Nous allons approfondir ce projet avec tous les pays disposés à le faire et introduire cette idée de financement dans les travaux de la Convention. J’espère que cette idée fera son chemin dans vos pays. Parce que, riches ou pauvres, tout le monde contribuera et tout le monde profitera. De manière différenciée, bien sûr. En effet, ce financement serait payé par chaque Etat, en fonction de ses émissions de CO2 et de son degré de développement, Et chaque pays qui souffre de dégâts dus au réchauffement disposerait ainsi d’une nouvelle source de financement.

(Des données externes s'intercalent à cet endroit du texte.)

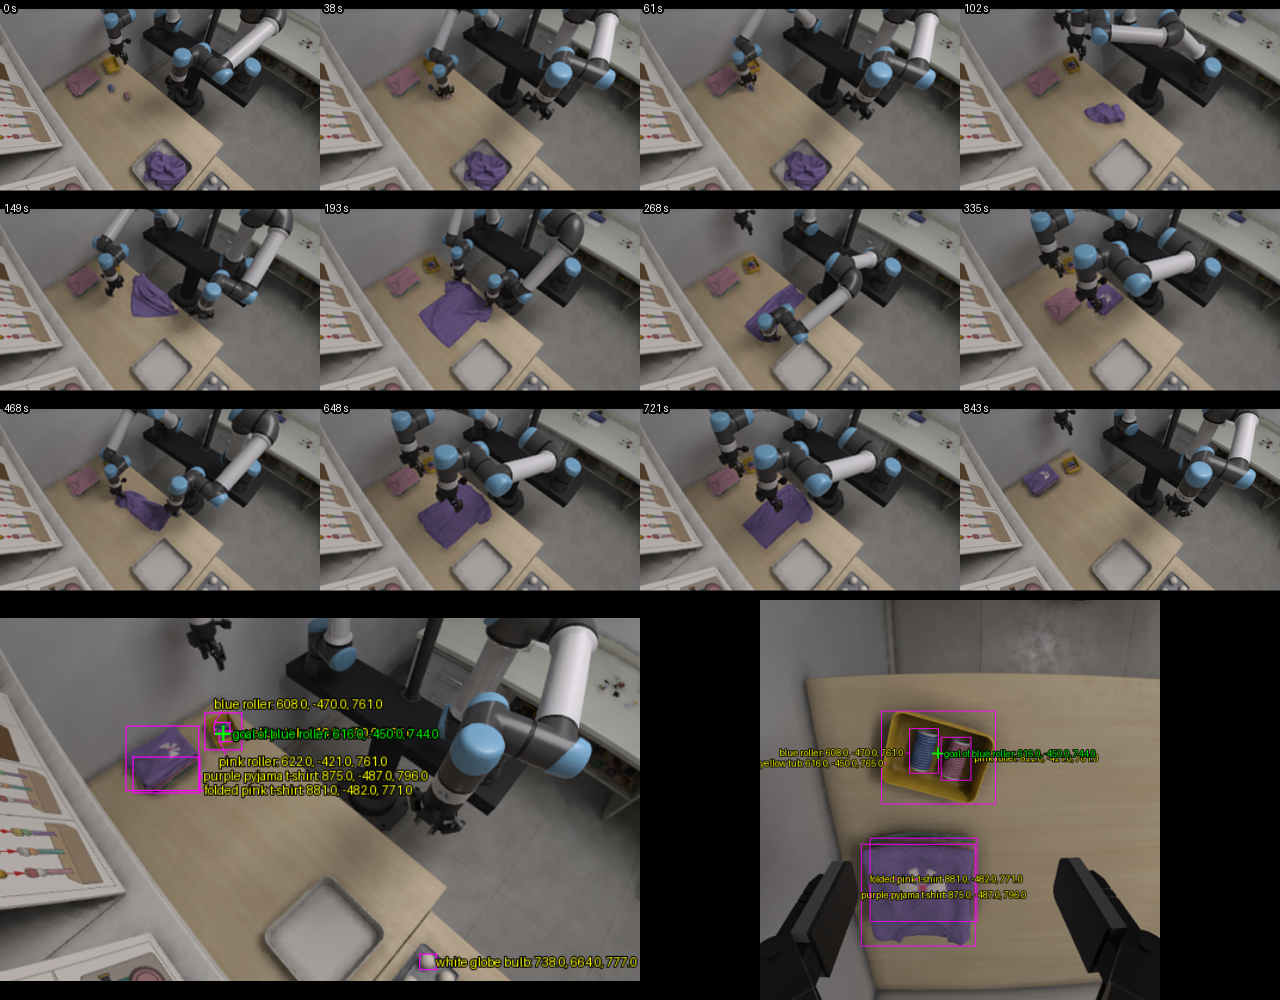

J’espère que cette idée vous convaincra car elle pourrait surmonter une partie du clivage entre pays riches et pauvres, industrialisés, émergents et en voie de développement. Et établir le climat de confiance et de solidarité nécessaires pour que chaque pays prenne des engagements pour lutter contre les changements climatiques.
Un engagement nécessaire parce que tous sont touchés par les changements climatiques.
Et parce qu’il est parfois sage d’écouter les rock stars: it’s late, but not too late yet.